Publication | Open Access
Exploration: an overarching focus for holistic development
32
Citations
60
References
2021
Year
Promoting the development of health and well-being across the lifespan involves navigating a complex and intertwined labyrinth of biological, social, and environmental factors that change over time. Yet, approaches to positively impact developmental trajectories of these factors remain relatively siloed in academe and are generally disciplinespecific with a singular focus in their application (e.g., physical activity, motor development, social-emotional development, cognitive development). Discipline-specific interventions also are derived from a multitude of theoretical frameworks that are generally applied to only one domain of development. Attempting to amalgamate and apply various frameworks to promote holistic development would be useful, yet arduous and impractical based on our history of discipline-specific approaches.

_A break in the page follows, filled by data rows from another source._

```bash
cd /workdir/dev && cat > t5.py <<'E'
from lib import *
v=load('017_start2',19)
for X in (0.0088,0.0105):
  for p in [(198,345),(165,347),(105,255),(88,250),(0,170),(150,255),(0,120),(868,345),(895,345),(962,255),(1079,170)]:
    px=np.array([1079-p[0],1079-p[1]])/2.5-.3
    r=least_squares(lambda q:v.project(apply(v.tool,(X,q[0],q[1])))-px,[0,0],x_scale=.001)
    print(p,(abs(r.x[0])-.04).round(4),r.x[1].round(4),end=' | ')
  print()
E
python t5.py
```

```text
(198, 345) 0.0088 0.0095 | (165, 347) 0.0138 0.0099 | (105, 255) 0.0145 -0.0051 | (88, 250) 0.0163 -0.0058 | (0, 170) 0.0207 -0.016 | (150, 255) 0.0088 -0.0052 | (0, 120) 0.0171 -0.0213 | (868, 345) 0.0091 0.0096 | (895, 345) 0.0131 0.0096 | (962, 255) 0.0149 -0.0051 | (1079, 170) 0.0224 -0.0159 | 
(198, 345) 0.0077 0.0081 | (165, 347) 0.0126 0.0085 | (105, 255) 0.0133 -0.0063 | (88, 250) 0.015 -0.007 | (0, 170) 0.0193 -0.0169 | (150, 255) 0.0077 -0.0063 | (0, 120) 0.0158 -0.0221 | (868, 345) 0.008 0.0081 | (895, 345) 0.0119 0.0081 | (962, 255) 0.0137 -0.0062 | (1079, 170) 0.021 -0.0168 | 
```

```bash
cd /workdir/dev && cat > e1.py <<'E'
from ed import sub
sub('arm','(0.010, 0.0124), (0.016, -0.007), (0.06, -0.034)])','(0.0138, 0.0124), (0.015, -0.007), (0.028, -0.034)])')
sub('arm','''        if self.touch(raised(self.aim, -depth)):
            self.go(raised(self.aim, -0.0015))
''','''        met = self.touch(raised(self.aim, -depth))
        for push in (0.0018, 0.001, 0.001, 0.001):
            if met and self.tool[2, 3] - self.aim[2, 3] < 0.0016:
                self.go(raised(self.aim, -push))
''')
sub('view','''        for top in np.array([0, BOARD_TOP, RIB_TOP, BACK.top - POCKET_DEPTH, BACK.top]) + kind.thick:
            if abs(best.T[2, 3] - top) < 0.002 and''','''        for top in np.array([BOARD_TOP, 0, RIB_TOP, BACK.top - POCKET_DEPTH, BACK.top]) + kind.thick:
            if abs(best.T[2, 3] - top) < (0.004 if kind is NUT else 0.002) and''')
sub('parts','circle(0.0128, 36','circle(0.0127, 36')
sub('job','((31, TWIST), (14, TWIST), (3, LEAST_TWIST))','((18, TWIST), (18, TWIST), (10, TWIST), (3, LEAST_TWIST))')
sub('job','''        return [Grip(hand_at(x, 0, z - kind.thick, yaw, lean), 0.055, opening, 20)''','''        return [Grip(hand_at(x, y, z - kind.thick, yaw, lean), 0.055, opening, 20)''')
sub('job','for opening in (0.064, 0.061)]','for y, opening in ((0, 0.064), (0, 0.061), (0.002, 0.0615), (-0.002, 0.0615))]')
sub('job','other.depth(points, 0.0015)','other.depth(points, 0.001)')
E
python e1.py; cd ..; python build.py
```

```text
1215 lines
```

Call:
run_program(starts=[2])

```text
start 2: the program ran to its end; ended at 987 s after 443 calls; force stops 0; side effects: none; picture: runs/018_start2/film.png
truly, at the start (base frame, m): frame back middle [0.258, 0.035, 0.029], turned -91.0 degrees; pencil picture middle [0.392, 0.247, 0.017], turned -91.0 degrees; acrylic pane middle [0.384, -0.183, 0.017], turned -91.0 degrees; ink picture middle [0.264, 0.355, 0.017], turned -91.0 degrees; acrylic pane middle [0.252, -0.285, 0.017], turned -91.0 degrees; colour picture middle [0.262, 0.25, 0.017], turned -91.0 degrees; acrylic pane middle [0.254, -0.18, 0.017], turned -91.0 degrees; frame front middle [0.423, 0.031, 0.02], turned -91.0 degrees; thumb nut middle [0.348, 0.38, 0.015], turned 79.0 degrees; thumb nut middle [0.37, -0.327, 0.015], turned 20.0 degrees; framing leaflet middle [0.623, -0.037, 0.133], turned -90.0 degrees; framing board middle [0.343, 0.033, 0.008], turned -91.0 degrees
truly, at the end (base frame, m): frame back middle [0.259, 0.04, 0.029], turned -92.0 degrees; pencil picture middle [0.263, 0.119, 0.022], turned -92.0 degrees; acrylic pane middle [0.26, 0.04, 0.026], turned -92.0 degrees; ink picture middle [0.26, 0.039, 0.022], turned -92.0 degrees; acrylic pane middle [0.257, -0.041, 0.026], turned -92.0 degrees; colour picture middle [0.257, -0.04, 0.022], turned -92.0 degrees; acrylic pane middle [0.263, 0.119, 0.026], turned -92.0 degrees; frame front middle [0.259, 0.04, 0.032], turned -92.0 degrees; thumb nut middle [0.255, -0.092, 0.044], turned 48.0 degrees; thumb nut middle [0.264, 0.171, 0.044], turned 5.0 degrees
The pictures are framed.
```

However, the process of identifying simplicity from complexity has been applied in many domains of science (e.g., neuroscience, biology, ecology, physics) in order to promote a more palatable, yet comprehensively encapsulating, conceptualization of complex mechanisms/phenomena. To quote Einstein, “It can scarcely be denied that the supreme goal of all theory is to make the irreducible basic elements as simple and as few as possible without having to surrender the adequate representation of a single datum of experience”1 (p. 165). Unfortunately, our siloed approaches to interventions designed to promote human development have, perhaps, been oversimplified and void of the essence of the complexity of human development. Quoting another eminent researcher (with a focus on human development), “It all comes back to the importance of action for learning and the fundamental interrelatedness of the different parts of the human being (the social, emotional, cognitive, and physical parts) and of all human beings to one another […]. The best and most efficient way to foster any one of those (such as academic achievement) is to foster all of them”2 (p. 789). Thus, is it possible to provide a unifying theme for intervention that places an apriori focus on, and applies, an overarching catalyst of development to any intervention to promote holistic development?